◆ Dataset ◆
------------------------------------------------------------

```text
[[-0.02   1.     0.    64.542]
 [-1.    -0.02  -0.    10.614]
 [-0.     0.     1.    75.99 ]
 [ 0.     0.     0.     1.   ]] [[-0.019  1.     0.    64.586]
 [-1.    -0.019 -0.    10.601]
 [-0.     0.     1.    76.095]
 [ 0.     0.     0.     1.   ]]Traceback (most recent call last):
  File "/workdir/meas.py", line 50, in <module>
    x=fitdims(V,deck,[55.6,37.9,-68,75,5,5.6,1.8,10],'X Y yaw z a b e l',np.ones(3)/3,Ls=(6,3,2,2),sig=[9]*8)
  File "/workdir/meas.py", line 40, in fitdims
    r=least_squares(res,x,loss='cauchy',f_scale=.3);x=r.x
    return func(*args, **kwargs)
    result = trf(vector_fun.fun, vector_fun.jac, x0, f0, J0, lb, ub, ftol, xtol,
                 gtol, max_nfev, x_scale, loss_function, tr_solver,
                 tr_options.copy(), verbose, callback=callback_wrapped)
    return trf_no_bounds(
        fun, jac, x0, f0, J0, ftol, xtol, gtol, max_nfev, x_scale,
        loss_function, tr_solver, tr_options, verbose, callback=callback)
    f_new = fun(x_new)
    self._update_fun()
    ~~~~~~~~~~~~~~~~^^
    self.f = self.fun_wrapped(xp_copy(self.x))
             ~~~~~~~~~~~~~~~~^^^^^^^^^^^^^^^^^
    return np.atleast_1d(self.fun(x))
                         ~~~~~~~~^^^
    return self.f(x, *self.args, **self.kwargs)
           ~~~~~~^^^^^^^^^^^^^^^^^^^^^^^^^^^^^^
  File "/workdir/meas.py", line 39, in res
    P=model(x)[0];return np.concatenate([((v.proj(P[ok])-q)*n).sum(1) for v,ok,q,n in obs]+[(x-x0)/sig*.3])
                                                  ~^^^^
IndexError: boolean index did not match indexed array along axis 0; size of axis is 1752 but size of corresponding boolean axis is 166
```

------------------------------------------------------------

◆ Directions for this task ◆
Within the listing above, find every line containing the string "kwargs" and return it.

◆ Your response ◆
    return func(*args, **kwargs)
    return self.f(x, *self.args, **self.kwargs)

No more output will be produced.